Venezuela : la militante Rocio San Miguel est emprisonnée depuis un an

Incarcérée depuis un an, la militante vénézuélienne des droits de l'homme Rocio San Miguel, 58 ans, attend toujours son procès pour «terrorisme» et «trahison», qui devrait commencer cette semaine.

Les autorités accusent cette experte militaire et directrice de l'ONG Control Ciudadano, d'être impliquée dans un prétendu complot visant à assassiner le président Nicolas Maduro. Des accusations que sa défense nie en bloc. La militante ne peut recevoir que des visites de sa fille de 25 ans et attend d'être opérée d'une épaule cassée. Sa défense est assurée par un avocat commis d'office, qui lui a été imposé. La justice l'empêche d'être défendue par des avocats en qui elle a confiance.

Rocio San Miguel, qui a la double nationalité vénézuélienne et espagnole, a été arrêté le 9 février 2024 à 05H00 heure locale (9H00 GMT) dans la zone d'immigration de l'aéroport de Caracas. Au moment de son arrestation, elle était en compagnie de sa fille Miranda Diaz, qui a été brièvement détenue et se trouve en liberté conditionnelle.

Les procureurs la relient au «Brazalete blanco» (Brassard ou bracelet blanc), un complot présumé visant à attaquer une base militaire dans le Tachira, un État frontalier de la Colombie. Puis d'attaquer le président Nicolas Maduro. Son ex-compagnon, un officier militaire à la retraite, a également été accusé d'être impliqué. Mme San Miguel est détenue à El Helicoide, prison redoutée gérée par les services de renseignement que les organisations de défense des droits de l'homme qualifient de «centre de torture».

Le procès

Le procès devrait s'ouvrir mardi, bien que cette première audience ait déjà été reportée en décembre.
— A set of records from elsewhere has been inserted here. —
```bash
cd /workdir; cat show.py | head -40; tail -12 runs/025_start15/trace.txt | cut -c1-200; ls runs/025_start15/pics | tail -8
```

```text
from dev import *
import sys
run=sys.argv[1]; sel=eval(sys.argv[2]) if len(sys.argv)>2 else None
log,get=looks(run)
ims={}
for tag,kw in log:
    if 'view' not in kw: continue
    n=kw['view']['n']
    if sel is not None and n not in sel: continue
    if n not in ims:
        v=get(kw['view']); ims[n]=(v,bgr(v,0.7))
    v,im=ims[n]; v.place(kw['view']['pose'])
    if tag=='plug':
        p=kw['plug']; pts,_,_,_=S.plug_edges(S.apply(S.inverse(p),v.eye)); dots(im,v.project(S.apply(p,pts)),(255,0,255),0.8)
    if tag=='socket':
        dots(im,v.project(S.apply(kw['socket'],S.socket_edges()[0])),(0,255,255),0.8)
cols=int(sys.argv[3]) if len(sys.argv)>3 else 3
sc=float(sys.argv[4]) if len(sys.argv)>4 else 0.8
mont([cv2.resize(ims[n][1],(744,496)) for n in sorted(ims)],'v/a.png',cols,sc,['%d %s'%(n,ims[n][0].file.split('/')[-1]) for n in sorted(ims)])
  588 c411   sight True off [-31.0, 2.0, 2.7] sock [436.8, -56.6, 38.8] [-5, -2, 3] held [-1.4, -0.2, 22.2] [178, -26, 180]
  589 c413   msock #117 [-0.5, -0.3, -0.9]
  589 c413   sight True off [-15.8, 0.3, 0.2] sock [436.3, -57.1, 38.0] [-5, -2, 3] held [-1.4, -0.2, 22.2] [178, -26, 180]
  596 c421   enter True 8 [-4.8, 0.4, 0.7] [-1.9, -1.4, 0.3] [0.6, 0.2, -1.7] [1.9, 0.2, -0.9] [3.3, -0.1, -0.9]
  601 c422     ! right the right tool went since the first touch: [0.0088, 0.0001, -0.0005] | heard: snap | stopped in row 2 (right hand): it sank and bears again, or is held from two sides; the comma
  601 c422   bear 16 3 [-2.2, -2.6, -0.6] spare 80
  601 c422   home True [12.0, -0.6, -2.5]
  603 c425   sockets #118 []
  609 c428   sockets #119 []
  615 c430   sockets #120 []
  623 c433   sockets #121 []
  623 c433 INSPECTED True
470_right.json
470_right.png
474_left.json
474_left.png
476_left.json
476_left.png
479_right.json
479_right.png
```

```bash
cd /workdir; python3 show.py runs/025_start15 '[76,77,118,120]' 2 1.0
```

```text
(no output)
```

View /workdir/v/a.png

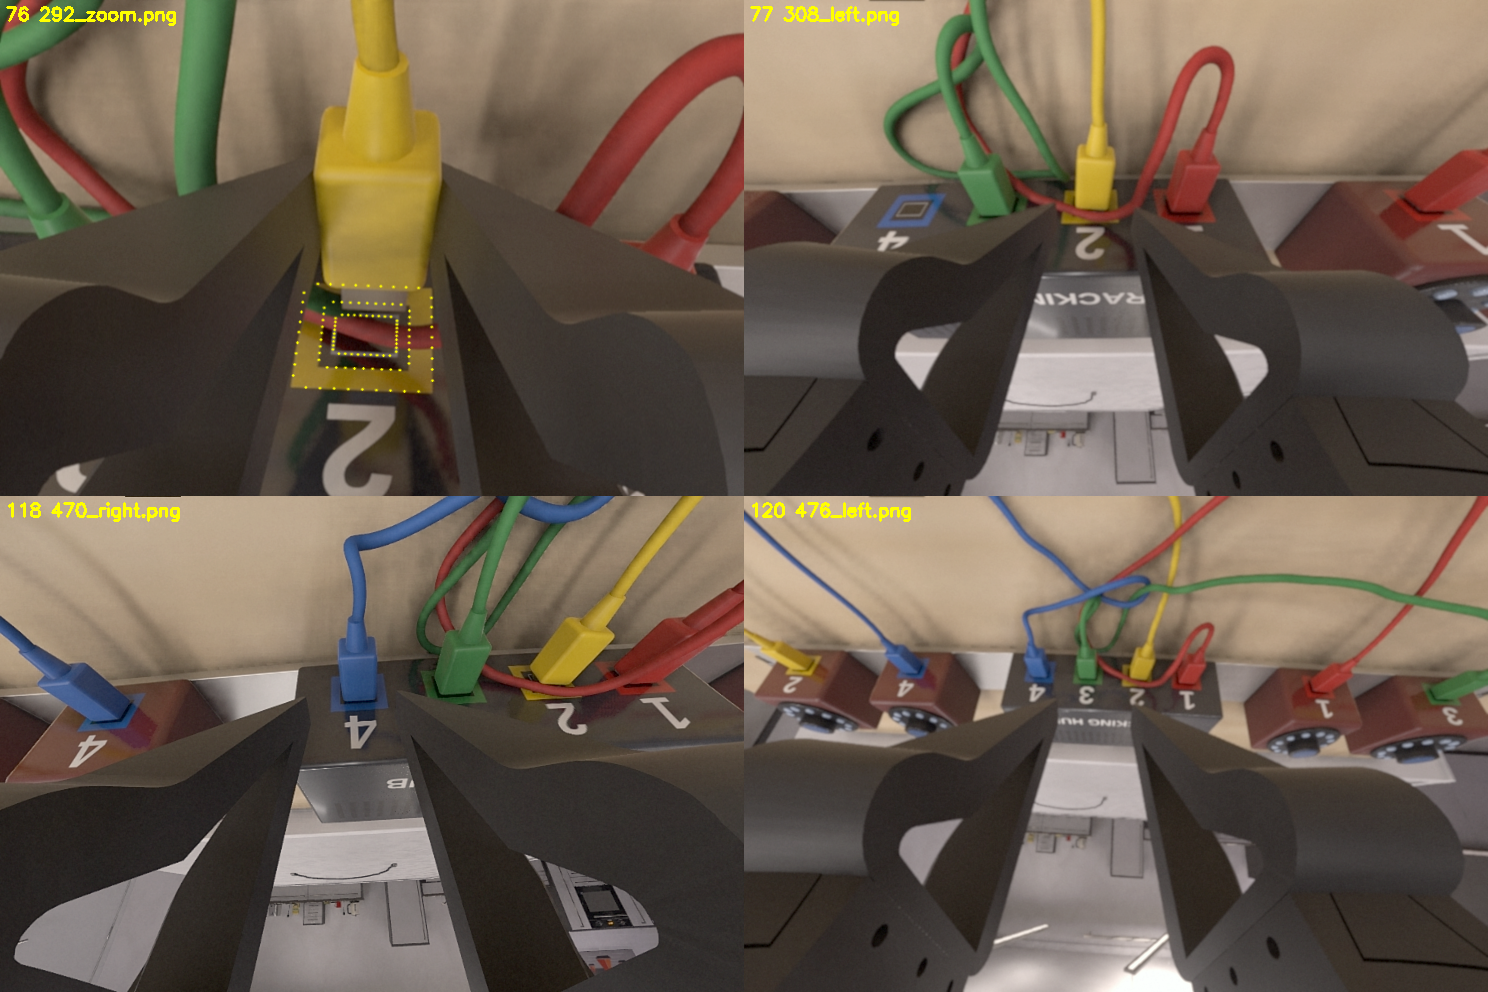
Le tribunal a fait valoir que Mme San Miguel n'avait pas été transportée au Palais de justice, ce qui est une cause fréquente de retards de procédure dans les procès contre des opposants.

San Miguel, qui est également avocate, a insisté pour désigner ses avocats mais jusqu'à présent sa représentation a été confiée au bureau du défenseur public. Là aussi, c'est une procédure fréquente dans les affaires «politiques». Les commis d'office sont au mieux sous pression et dans le pire des cas au service du procureur, selon d'autres avocats interrogés par l'AFP.

Me Juan Gonzalez Taguaruco, qui a la confiance de Mme San Miguel, espère pouvoir remplacer le commis d'office mardi au début de l'audience et ainsi avoir accès au dossier, a-t-il expliqué à l'AFP confiant vouloir «soutenir» Mme San Miguel «de toutes les manières possibles».

Outre la «trahison» et le «terrorisme», elle est accusée de «conspiration», «d'association de malfaiteurs et tentative d'assassinat» contre M. Maduro et Freddy Bernal, gouverneur pro-pouvoir du Tachira. Maduro, qui dénonce régulièrement des complots et tentatives de déstabilisation, l'avait déjà accusée en 2014 d'être impliquée dans «un soulèvement militaire». Outre sa fille, trois autres membres de la famille de San Miguel ont été placés en détention, puis libérés sur parole.

Des conditions de détention difficiles

Des photos de San Miguel recevant des soins médicaux ont circulé en décembre: elle porte un T-shirt vert et sur l'une d'elles, elle tient une pancarte imprimée avec la date. Sur une autre, elle se fait prendre la tension artérielle.

À l'époque, elle souffrait d'une fracture qui nécessitait une intervention chirurgicale, laquelle n'a pas encore eu lieu à ce jour. «Elle ne reçoit que des analgésiques et sa capacité à s'habiller, à se laver et à manger est très limitée», explique Me Taguaruco, qui a précisé que l'avocat commis d'office avait promis de demander sa libération au moins provisoire pour qu'elle puisse subir cette intervention chirurgicale. «La façon dont elle a pu supporter tout ce qui s'est passé est admirable», souligne l'avocat.

Sa fille lui apporte médicaments ainsi que de la nourriture, chaque fois qu'elle lui rend visite, entre une et deux fois par semaine, pour une durée pouvant aller jusqu'à trois heures.

La détention de Mme San Miguel a eu lieu cinq mois avant l'élection présidentielle qui a vu le président Maduro être déclaré vainqueur alors que l'opposition crie à la fraude et revendique la victoire. Plus 2.400 personnes ont été arrêtées lors de la crise poste électorale qui s'est soldée par 28 morts et 200 blessés. Le Venezuela totalise plus de 18 000 arrestations pour motifs politiques depuis 2014, selon l'ONG Foro Penal, qui fait état de 1.196 personnes toujours derrière les barreaux.